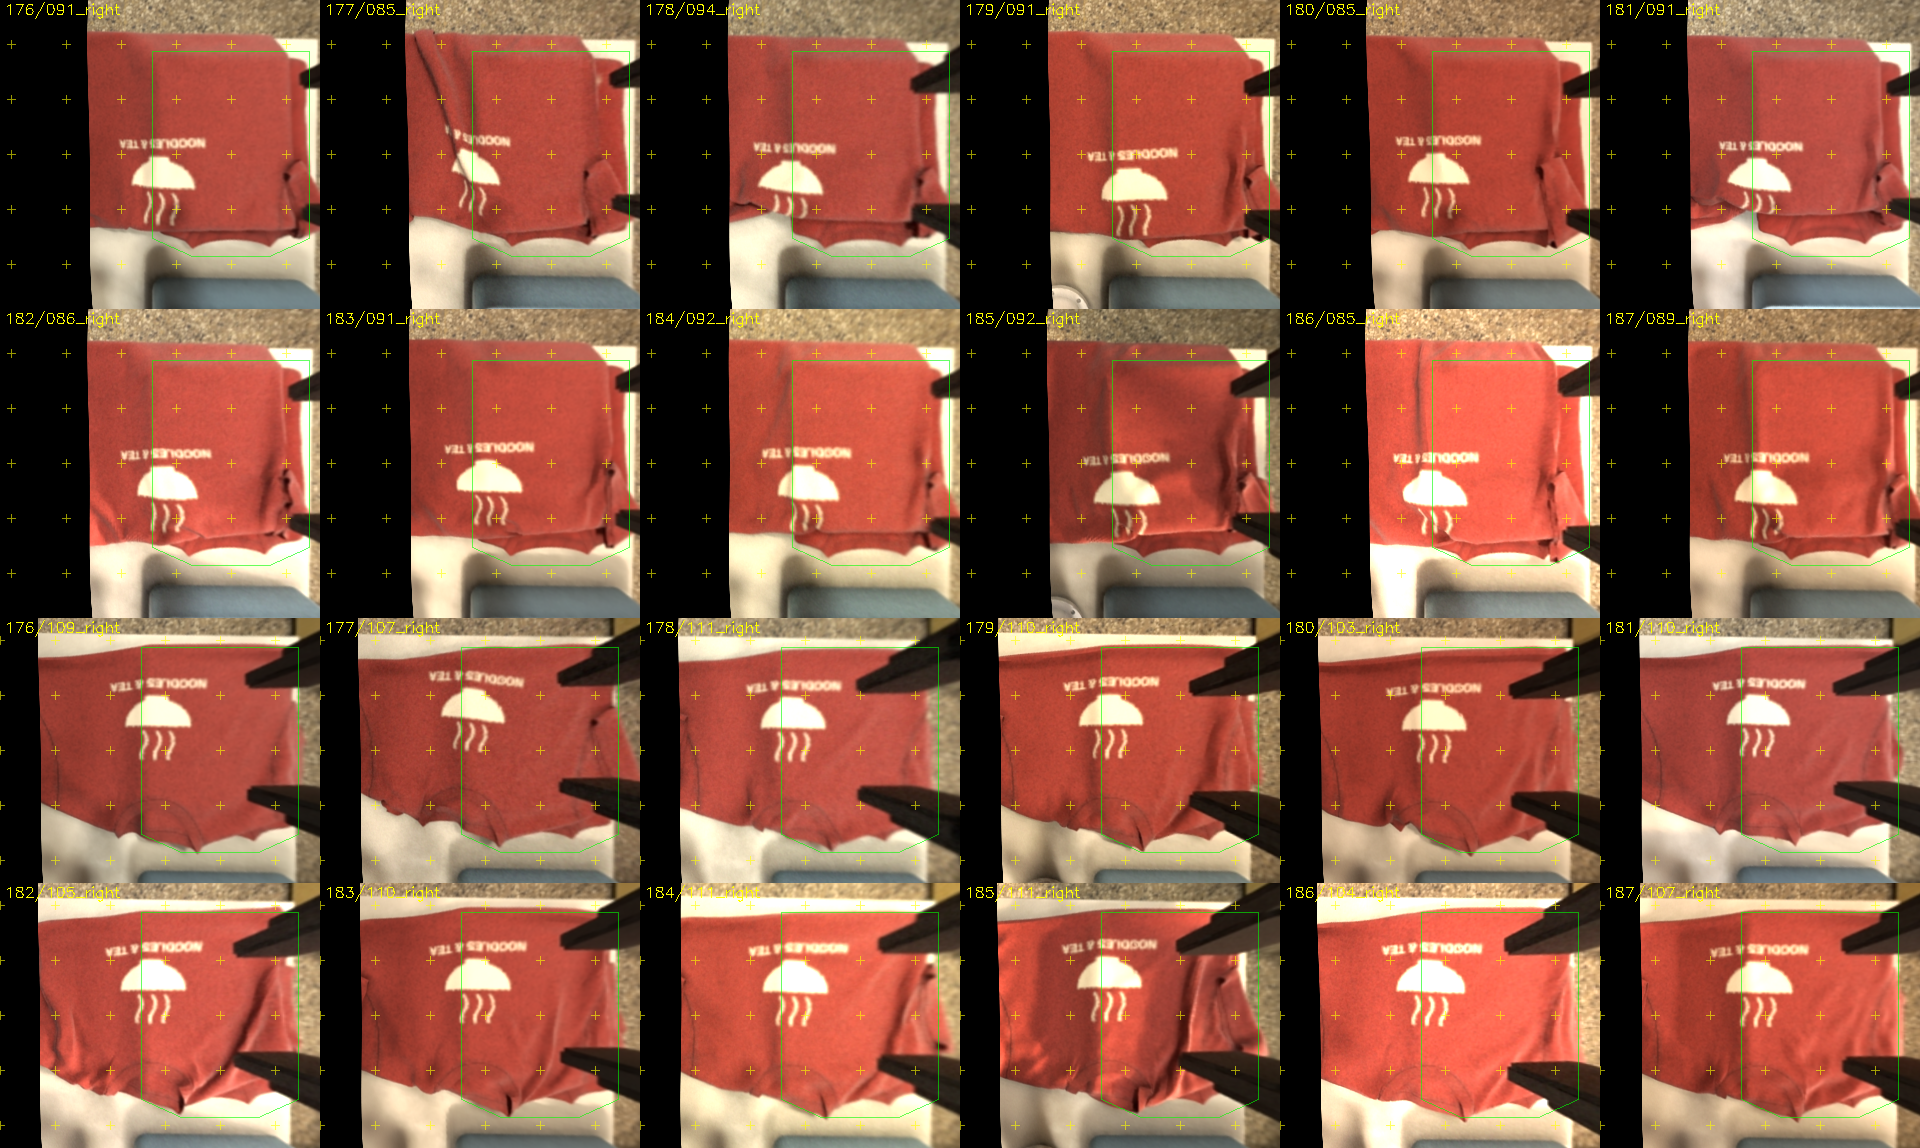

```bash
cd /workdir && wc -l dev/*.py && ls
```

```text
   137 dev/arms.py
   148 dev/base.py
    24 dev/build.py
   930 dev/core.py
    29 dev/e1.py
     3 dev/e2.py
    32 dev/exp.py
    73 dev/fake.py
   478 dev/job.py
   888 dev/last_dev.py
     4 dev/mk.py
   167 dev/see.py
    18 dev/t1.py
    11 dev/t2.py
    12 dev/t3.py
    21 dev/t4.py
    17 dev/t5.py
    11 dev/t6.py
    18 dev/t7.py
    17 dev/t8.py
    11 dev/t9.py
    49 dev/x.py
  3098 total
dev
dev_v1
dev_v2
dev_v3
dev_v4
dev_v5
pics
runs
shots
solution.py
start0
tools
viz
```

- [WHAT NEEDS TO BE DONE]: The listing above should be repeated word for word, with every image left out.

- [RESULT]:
```bash
cd /workdir && wc -l dev/*.py && ls
```

```text
   137 dev/arms.py
   148 dev/base.py
    24 dev/build.py
   930 dev/core.py
    29 dev/e1.py
     3 dev/e2.py
    32 dev/exp.py
    73 dev/fake.py
   478 dev/job.py
   888 dev/last_dev.py
     4 dev/mk.py
   167 dev/see.py
    18 dev/t1.py
    11 dev/t2.py
    12 dev/t3.py
    21 dev/t4.py
    17 dev/t5.py
    11 dev/t6.py
    18 dev/t7.py
    17 dev/t8.py
    11 dev/t9.py
    49 dev/x.py
  3098 total
dev
dev_v1
dev_v2
dev_v3
dev_v4
dev_v5
pics
runs
shots
solution.py
start0
tools
viz
```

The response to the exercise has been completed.